Aber anders als es die Begriffe vermuten lassen, entstand daraus ein fairer politischer Wettbewerb. Am Ende siegte die Gruppe, die sich für eine Beibehaltung der staatlichen Bindung Schottlands an Großbritannien aussprach. Und die Unterlegenen akzeptierten. Mehr Demokratie ist nicht möglich. In den meisten Teilen der übrigen Welt geht so etwas nicht ohne Betrug, Gewalt oder politische Vergiftung ab - siehe Balkan, Sudan, Afghanistan oder Ukraine.

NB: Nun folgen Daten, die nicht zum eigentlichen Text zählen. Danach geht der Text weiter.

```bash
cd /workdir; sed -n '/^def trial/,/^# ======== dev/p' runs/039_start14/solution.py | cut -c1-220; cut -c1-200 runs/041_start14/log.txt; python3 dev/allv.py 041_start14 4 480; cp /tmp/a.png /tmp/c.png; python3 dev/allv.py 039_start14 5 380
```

Ob das gescheiterte Referendum die anderen Unabhängigkeitsbewegungen in Europa beeinflusst, ist unklar. Katalanen, Basken, Flamen oder Korsen, die selbstständig werden wollen, werden durch das schottische Nein nicht von ihren Träumen lassen. Die Katalanen wollen es mit einem Referendum am 9. November versuchen. Die spanische Regierung hat es schon für illegal erklärt. Warum eigentlich? Könnte es nicht sein, dass sich auch hier eine Mehrheit für die Vernunft entscheidet? Offenbar hat die konservative Regierung Angst vor der Demokratie.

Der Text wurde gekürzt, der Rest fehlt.